Сразу в глаза бросалась и стоимость одежд у людей внутри крепостей. Ремесленники и селяне ведь туда не ходили, как правило, в отличие от Новгорода, где всякий люд шастал. Шубы, яркие кафтаны, меха — всего этого добра здесь хватало в избытке. А еще имелись воинские люди. Много. Отчего любой проезжий сразу мог понять — столицу державы не только стены берегут, но и воины. Много воинов. Столько кованого железа ратного Митька в свою жизнь никогда не видел. Как и оружия.
Посад же…
Ну посад и посад. Небольшой. Ладный. Застроенный домиками один на другом. С узкими улочками. Он мало интереса у Митьки вызывал. Особенно в связи с резким контрастом, который шел с крепостью, богатыми усадьбами внутри да храмами. О! Там, в Новгороде, Митька думал, что Святая София — самый крупный храм во всей земле. Здесь же он увидел Успенский собор и обомлел. И выше заметно, и массивнее, и общая монументальность весомее, что ли. А рядом с ним возвышалась Ивановская колокольня, еще более высокая и грандиозная.
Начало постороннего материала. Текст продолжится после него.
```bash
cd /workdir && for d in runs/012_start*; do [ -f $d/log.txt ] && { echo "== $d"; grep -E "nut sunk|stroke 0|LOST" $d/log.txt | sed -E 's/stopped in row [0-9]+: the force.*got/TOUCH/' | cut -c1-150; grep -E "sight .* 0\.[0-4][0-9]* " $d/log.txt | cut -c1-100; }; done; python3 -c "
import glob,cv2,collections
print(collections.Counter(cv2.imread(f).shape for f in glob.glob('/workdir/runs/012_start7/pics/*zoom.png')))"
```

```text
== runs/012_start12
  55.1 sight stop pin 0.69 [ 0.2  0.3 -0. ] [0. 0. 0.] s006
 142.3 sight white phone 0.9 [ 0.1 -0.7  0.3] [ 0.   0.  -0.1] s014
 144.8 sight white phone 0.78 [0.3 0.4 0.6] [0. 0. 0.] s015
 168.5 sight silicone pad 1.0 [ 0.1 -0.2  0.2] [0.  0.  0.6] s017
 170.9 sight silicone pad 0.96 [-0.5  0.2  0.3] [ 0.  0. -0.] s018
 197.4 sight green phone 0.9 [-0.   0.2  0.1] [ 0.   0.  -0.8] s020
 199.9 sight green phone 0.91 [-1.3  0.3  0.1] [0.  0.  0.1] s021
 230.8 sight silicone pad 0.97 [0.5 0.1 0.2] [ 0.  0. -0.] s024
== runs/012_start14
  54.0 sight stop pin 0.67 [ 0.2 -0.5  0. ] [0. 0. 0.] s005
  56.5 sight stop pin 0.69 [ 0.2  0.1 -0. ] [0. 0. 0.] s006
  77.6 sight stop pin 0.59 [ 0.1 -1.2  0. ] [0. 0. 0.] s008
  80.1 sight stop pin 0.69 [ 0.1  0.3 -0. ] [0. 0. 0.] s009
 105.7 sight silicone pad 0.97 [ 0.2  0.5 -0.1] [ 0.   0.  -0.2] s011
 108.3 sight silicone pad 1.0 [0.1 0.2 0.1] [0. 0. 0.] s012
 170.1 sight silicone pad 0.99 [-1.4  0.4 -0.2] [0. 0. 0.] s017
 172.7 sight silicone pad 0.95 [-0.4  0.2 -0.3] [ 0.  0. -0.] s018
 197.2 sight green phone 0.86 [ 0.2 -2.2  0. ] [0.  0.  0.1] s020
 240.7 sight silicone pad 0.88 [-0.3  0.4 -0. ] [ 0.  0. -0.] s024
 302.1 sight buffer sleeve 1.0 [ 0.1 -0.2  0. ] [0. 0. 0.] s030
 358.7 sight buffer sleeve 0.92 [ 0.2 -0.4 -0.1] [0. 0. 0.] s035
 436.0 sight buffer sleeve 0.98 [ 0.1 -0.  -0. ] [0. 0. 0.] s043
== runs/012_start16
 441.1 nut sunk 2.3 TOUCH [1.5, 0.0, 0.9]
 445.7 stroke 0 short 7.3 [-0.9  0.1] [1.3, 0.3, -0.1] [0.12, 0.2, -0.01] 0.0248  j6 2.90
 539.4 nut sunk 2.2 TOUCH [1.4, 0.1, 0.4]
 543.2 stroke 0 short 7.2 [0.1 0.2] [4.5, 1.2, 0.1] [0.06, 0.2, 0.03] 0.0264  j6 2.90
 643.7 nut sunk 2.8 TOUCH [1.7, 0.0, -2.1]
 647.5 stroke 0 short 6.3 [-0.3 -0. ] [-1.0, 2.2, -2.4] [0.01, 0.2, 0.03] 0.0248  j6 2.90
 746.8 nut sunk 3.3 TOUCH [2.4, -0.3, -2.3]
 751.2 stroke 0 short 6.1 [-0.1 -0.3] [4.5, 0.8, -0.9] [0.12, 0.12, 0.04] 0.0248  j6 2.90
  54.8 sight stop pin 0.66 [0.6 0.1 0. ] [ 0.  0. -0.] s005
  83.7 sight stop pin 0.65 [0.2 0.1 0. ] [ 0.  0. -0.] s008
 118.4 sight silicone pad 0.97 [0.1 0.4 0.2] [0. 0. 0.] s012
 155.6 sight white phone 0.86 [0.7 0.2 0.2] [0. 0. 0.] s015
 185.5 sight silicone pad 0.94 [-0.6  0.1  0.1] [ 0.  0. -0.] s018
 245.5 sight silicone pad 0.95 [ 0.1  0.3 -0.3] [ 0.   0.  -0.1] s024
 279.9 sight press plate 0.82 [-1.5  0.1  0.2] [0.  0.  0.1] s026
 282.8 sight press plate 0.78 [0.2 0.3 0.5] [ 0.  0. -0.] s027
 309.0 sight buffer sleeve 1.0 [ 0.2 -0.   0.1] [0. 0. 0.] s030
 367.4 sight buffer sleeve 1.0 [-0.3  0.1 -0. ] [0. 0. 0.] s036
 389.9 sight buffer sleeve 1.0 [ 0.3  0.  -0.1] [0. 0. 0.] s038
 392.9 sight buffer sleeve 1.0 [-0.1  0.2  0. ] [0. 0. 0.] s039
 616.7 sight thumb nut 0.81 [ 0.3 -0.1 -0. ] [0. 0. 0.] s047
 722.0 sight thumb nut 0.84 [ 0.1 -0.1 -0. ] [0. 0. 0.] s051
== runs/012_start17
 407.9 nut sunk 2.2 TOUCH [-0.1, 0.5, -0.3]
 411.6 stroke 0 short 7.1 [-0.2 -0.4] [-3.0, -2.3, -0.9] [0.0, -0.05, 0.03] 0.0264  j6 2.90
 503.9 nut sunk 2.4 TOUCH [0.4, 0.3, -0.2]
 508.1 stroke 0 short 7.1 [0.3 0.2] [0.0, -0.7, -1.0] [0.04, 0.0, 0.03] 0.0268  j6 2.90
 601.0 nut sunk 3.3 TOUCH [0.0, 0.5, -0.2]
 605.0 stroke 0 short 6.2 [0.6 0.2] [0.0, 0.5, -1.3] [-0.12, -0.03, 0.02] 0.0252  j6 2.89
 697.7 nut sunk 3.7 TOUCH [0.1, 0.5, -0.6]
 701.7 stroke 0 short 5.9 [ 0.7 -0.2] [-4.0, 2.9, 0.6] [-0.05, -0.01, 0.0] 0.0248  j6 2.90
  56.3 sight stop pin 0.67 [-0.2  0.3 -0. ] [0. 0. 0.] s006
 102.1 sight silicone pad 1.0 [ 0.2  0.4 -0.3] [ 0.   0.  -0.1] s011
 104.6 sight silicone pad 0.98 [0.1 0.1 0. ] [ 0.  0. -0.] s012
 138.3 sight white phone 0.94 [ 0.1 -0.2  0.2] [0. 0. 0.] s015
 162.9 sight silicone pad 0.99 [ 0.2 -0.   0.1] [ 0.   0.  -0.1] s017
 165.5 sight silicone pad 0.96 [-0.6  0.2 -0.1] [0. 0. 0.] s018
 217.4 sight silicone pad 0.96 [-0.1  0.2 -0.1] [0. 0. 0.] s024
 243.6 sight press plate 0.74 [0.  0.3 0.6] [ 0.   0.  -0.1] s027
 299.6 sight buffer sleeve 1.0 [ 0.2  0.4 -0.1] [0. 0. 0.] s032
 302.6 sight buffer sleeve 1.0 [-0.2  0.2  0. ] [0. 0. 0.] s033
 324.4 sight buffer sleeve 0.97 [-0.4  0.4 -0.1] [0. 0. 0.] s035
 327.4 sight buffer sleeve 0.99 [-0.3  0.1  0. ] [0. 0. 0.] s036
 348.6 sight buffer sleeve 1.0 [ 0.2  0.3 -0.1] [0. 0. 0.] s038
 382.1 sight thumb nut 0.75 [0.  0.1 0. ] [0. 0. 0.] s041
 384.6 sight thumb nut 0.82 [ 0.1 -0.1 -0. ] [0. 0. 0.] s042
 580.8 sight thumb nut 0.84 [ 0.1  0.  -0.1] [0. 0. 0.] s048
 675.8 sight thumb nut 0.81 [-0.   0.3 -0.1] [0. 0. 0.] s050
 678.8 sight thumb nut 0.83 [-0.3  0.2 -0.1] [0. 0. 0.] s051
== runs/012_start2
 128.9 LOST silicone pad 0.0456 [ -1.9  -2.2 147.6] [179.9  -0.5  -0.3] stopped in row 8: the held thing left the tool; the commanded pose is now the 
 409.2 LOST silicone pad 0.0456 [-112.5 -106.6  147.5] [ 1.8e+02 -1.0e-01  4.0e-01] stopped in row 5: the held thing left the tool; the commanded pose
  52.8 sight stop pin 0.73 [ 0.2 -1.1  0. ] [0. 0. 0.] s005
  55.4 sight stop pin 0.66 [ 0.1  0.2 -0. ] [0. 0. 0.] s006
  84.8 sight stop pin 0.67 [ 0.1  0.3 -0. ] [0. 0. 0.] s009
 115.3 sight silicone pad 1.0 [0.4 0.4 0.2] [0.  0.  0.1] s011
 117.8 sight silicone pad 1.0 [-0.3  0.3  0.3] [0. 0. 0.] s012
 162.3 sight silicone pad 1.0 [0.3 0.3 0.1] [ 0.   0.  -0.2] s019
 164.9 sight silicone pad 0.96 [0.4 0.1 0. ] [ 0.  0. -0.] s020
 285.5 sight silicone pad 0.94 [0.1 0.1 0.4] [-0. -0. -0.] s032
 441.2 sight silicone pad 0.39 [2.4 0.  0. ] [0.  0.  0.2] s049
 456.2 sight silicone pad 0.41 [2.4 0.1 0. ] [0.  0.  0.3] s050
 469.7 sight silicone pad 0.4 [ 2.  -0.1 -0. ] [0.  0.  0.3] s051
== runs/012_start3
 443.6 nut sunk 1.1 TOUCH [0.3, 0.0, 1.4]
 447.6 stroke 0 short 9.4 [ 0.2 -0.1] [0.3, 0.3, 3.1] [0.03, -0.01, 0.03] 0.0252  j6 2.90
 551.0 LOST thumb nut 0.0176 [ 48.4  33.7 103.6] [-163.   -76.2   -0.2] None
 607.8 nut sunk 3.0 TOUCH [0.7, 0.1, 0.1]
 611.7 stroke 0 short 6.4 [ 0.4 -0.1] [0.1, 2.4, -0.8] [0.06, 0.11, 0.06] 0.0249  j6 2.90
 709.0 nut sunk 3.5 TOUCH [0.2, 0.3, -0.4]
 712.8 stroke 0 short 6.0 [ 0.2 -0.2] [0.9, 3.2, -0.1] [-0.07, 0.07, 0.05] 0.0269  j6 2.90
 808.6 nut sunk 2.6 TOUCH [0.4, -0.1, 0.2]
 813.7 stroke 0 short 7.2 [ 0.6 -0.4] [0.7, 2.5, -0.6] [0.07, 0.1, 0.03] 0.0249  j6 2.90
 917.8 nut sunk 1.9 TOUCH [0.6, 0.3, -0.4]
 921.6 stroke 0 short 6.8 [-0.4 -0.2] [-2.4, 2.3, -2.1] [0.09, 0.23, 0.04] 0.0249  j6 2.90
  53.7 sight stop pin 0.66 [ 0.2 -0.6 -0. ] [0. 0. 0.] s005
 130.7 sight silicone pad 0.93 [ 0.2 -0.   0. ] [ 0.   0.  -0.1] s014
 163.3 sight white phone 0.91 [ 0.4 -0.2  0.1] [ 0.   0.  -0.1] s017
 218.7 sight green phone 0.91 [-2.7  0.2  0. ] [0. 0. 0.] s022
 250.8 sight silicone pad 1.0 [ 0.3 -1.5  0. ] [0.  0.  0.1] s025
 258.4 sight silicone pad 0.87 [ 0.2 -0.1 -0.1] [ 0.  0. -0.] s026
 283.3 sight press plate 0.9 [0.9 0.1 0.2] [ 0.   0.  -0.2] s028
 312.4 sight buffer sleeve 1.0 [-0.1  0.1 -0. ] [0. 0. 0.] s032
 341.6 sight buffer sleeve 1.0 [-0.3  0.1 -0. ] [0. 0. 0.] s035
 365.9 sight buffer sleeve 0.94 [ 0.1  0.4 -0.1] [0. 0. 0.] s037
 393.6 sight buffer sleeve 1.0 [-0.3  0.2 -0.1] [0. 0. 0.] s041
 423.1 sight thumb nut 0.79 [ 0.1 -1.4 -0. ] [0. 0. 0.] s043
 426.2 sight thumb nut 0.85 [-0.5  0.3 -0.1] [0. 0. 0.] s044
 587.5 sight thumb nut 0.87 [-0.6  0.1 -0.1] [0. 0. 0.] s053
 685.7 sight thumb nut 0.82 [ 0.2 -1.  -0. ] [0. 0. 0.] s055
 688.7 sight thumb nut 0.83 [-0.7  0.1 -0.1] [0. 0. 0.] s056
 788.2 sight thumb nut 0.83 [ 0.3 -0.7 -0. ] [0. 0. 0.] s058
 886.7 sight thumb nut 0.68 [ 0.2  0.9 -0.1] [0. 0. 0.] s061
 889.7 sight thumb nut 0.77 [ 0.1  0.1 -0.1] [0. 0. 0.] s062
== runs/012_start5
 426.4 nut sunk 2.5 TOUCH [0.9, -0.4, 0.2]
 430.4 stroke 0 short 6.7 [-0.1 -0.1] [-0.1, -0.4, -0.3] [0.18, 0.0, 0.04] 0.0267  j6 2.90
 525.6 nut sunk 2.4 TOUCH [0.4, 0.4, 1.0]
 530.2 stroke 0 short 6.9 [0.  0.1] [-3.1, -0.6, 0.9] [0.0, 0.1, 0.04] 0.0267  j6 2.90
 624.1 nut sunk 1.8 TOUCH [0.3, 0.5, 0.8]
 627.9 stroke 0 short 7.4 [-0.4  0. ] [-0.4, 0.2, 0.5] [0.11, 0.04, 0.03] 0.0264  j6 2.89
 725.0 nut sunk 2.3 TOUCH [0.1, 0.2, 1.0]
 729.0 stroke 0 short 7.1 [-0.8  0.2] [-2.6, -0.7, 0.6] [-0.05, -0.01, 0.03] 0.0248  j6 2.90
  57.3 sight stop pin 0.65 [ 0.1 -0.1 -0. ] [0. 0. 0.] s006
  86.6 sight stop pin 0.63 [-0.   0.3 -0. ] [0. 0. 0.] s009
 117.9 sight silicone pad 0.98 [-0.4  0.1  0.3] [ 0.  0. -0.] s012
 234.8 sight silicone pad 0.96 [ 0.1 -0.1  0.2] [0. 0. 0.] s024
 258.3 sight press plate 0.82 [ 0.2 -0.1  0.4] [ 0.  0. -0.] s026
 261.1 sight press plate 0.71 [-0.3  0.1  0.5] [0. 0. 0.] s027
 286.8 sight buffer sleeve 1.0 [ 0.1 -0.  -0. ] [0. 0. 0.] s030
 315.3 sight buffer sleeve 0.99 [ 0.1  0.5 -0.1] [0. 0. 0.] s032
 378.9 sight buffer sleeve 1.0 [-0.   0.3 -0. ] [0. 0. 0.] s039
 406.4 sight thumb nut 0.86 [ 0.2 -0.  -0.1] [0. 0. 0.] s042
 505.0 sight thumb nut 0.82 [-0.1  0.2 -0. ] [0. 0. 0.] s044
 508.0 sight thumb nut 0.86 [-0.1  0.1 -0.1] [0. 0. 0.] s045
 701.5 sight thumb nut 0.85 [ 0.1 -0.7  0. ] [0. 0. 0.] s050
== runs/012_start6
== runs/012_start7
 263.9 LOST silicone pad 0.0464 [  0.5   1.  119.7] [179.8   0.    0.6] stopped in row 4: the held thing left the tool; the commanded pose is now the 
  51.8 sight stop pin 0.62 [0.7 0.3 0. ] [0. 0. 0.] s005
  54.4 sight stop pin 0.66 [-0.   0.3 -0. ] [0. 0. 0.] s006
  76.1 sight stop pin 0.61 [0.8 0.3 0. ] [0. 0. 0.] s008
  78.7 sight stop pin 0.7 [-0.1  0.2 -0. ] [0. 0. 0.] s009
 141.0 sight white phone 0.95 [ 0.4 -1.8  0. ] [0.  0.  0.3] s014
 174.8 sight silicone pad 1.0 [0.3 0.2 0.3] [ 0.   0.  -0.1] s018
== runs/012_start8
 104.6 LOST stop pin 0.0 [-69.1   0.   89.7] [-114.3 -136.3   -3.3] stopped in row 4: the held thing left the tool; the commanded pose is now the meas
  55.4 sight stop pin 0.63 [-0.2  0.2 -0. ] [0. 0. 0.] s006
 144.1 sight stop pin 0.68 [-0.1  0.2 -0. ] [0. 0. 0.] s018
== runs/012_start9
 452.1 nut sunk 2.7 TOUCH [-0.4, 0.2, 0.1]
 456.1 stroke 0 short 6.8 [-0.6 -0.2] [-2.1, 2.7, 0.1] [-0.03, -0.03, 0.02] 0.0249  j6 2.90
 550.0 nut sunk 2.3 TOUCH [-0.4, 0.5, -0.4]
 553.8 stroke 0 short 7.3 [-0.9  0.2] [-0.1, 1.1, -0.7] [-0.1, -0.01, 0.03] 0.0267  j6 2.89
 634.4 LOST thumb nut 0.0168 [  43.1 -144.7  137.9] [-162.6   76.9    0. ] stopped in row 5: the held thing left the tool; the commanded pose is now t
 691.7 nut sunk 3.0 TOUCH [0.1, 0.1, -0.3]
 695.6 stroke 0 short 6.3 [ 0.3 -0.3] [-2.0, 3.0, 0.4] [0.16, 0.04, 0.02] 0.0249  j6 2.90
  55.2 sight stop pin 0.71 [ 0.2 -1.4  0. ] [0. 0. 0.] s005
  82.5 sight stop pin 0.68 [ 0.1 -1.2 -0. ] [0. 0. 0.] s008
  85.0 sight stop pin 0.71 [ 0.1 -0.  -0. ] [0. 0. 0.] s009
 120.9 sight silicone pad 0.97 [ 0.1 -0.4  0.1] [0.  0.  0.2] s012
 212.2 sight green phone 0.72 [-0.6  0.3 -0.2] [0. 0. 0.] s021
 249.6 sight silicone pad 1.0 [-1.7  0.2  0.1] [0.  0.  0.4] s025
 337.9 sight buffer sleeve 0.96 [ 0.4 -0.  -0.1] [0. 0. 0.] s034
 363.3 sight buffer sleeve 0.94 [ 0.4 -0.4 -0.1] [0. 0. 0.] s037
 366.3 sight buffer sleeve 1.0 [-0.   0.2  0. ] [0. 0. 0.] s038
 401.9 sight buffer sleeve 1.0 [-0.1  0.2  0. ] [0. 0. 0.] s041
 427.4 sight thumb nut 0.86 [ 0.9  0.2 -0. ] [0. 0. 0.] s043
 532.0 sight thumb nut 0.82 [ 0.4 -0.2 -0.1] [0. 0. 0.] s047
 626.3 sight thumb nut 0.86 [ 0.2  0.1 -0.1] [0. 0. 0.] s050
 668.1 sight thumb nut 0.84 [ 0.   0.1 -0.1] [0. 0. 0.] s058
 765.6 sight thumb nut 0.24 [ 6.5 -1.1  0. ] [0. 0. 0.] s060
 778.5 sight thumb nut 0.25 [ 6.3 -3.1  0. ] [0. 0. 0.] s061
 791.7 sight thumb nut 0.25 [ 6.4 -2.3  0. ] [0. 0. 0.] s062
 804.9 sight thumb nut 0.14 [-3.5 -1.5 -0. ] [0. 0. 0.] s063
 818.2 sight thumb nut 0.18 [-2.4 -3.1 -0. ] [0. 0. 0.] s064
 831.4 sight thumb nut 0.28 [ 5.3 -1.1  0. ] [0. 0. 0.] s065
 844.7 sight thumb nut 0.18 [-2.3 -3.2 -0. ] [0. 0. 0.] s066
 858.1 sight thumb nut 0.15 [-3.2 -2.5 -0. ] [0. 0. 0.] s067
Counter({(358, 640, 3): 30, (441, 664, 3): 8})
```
Митька оглох от переполнявших его чувств, но вида старался не подавать на всякий случай, пытаясь удерживать на лице маску равнодушного любопытства, набивая себе цену. Дескать, и не такое видали…
Купцы же новгородские сразу по прибытию в Москву не стали терять время даром и с утречка самого отправились по гостям. То к этому зайдут. То к тому. То с этим к тому, дабы познакомиться. И к каждому с подарками. И к каждому с доброй выпивкой, в том числе и славным вином, что было на Руси редкостью.
И расспрашивали.
Расспрашивали.
Спрашивали.
А утром пятого дня Митька стал свидетелем разговора Семёна и Акинфия:
— Все без толку. Я их и медовухой поил, и пиво в глотки заливал, а они ни в какую, — сообщил Акинфий, разводя руками.
— А Адашевы?
— Алексей Федорович привет тебе передавал, говорит, на приеме у Царя пообщаетесь…
— Теряем время, — вздохнул Семён. — Ты договорился о встрече с боярином?
— Все договорено, приглашение он принял, — тут же оживился Акинфий.
— Денег не жалейте, он должен знать, о чем разговаривал англичанин с Государем, поэтому напоим его как следует да расспросим.
Акинфий с довольным видом похлопал по висевшему на поясе кошелю, мелодично звякнувшему в ответ. То, что у купцов денег куры не клюют, Митька знал, а теперь вот узнал, для чего нужны были непрекращающиеся посиделки купцам.
Их, ясное дело, интересовало то, как и о чем Государь договаривался с тем немцем английским — Ченслором. О чем договорились. Не в общем, а в деталях. Кто в том им посредничал. На каких условиях. И так далее, и тому подобное. Но все было в пустую.
Московские купцы не рвались делиться ценными сведениями со своими конкурентами. Ведь сейчас они являлись важными игроками в торговле с Англией. Вон, почитай, всю зиму Ченслора обхаживали, водя хороводы. А теперь новгородцы со своим прибыли и явно ведь на себя одеяло потянут. Вот и помалкивали. Либо «липу» загоняли, рассказывая всякие небылицы, которые, впрочем, удавалось более-менее вылавливать перекрестным опросами. Ведь если один говорит какую-то дичь, а другой — совсем иную, то вывод напрашивается сам собой.
Вручать новгородцам козыри накануне прямых переговоров некого сэра Уиллоби и Иоанна Васильевича было несподручно. Зачем от хлеба своего отказываться? Однако купцы на то и купцы, что у них развита чуйка. Не сумев расспросить людей в торговой среде, новгородцы переключились на бояр.
Боярин, о котором шла речь в разговоре новгородских купцов, явился во двор новгородцев по приглашению. И изрядно выпивши, пожелал познакомиться с заморскими гостями. Митьку тотчас пригласили к столу — мол, раз хотел видеть, то получай.